ManaDinamica – Conservazione dell’Energia

Uno dei problemi da affrontare, nei giochi e nella fiction in generale, dovuto all’introduzione della magia è integrare tali fenomeni all’interno del mondo per creare un contesto coerente e in qualche modo credibile.
In questa rubrica, dedicata soprattutto agli inventori di mondi (che siano scrittori o dungeon master), cercheremo di analizzare come potrebbe funzionare una magia “fisicamente corretta” ed evitare la classica domanda: “ma perché, se c’è la magia, la gente continua a zappare la terra e morire in modi atroci?”.

IL PROBLEMA ENERGETICO
Se la magia fosse fisicamente corretta, dovrebbe rispettare alcune leggi fra le quali i famosi Principi della Termodinamica (o, per l’occasione, della “Manadinamica”).
Tra questi, il primo è il cosiddetto “Principio di conservazione dell’Energia” che richiede che l’energia totale coinvolta in un fenomeno sia conservata, cioè che la sua quantità totale al termine del processo sia uguale a quella iniziale (contando, in entrambi i casi, tutte le forme di energia presente).
Ma cos’è l’Energia?
L’Energia è una grandezza fisica che descrive vari fenomeni simili capaci di trasformarsi l’uno nell’altro: l’energia elettrica usata per alimentare una stufa si trasforma in energia termica, e quella termica in un motore produce energia meccanica sotto forma di velocità (energia cinetica) e/o sollevando pesanti carichi (energia potenziale).

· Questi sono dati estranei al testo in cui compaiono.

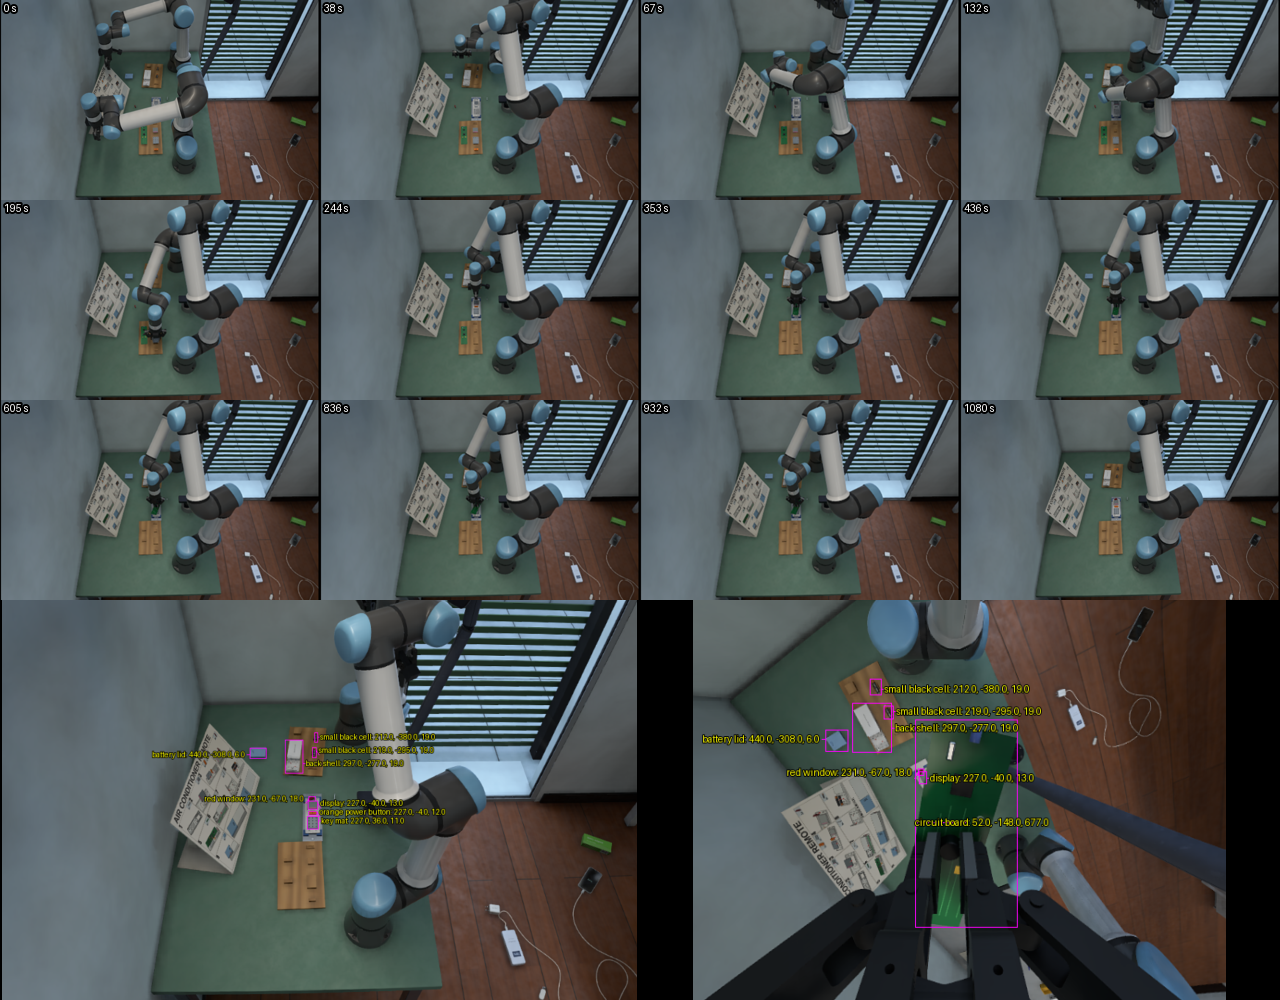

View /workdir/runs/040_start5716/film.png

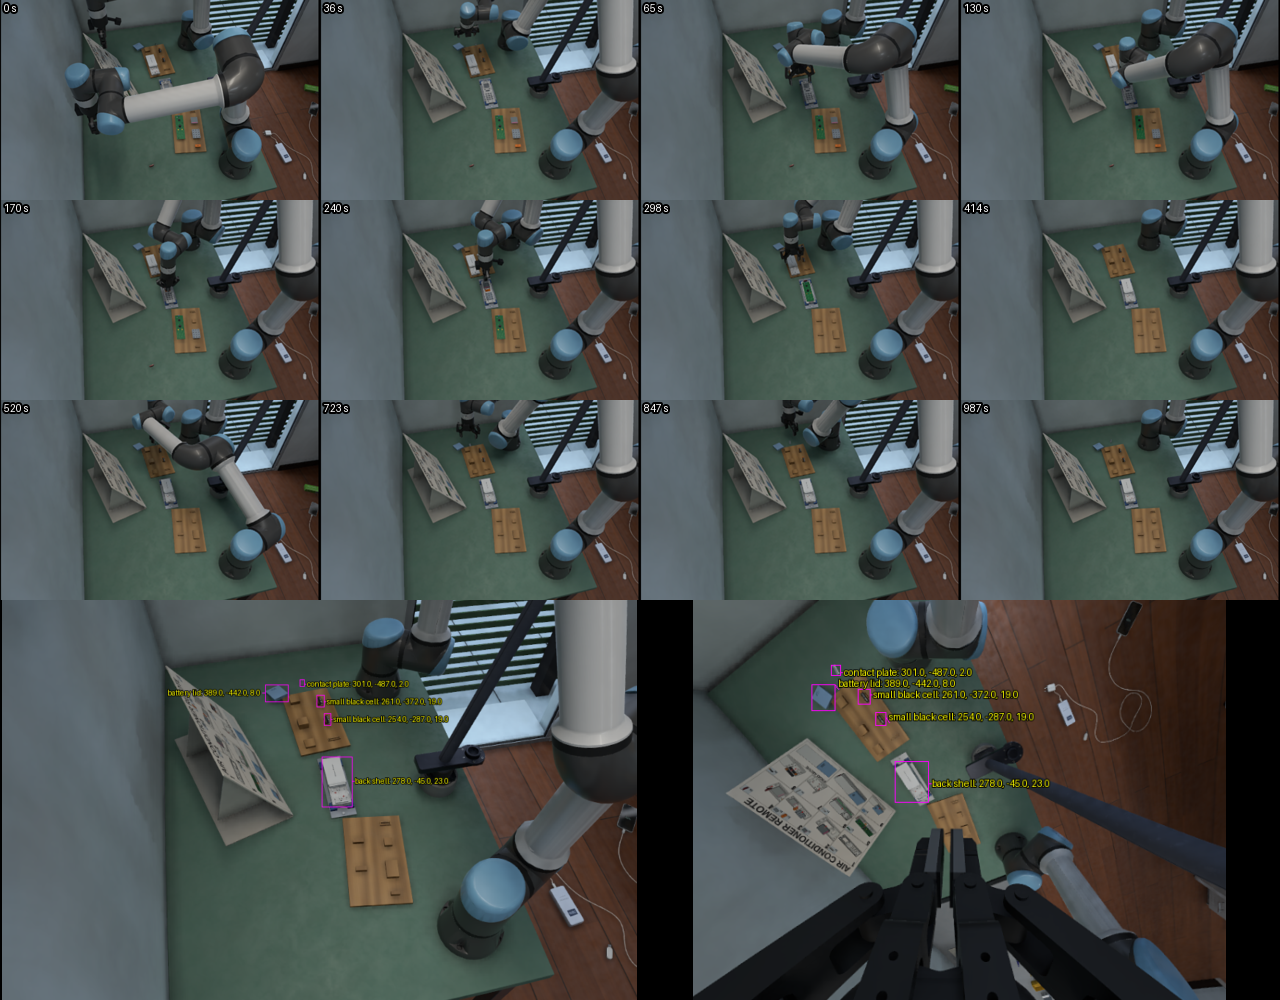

Ma l’energia è anche la base del funzionamento del nostro corpo: noi otteniamo energia dal cibo che mangiamo (dove è accumulata in forma di energia chimica dei suoi costituenti nutritivi) e usiamo questa energia per muoverci, respirare, pensare e per il corretto funzionamento del nostro metabolismo.
Possiamo dire tranquillamente che la stragrande maggioranza dei fenomeni che conosciamo prevede trasformazioni e scambi di energia, e la magia non può non ricadere in questo sistema: per sollevare un masso con il potere di un incantesimo, l’energia necessaria deve essere ottenuta da qualche parte.
È questo continuo richiamo al “pagamento” di energia che permette di creare un sistema magico fisicamente coerente. Non solo, l’incantesimo deve richiedere tutta l’energia necessaria per ottenere l’effetto desiderato: la generazione di temperature estreme di una palla di fuoco, la crescita di una pianta o lo spostamento di masse ingenti può richiedere una quantità estrema di energia, e talvolta anche difficile da calcolare (soprattutto quando ci sono di mezzo creature viventi o teletrasporti, ma avremo modo di parlarne in altri articoli).
Cerchiamo dunque di rispondere alla domanda: da dove proviene tutta questa energia?
MICROORGANISMI E CONDENSATORI
Una prima possibilità evidente è che l’energia possa essere ottenuta da quella del mago stesso.
Il corpo umano consuma l’energia ottenuta dal cibo per le sue attività, compresa una fetta importante (circa il 60-70%) unicamente per mantenere le funzioni vitali come la respirazione, la circolazione, il pensiero e il mantenimento della temperatura.
Un essere umano, in base all’età, al sesso e all’attività che compie, ha un consumo energetico quotidiano che può andare tra le 1500 e le 2500 kilocalorie circa: la stessa quantità di energia, espressa in Joule (l’unità di misura dell’energia nel sistema internazionale), oscilla tra i 6300 e i 10500 KiloJoule.
Se fosse possibile prendere una piccola frazione, ad esempio l’1% dell’energia di una “persona media” (8000 KJ per comodità), avremmo a disposizione 80 KJ, cioè 80.000 Joule.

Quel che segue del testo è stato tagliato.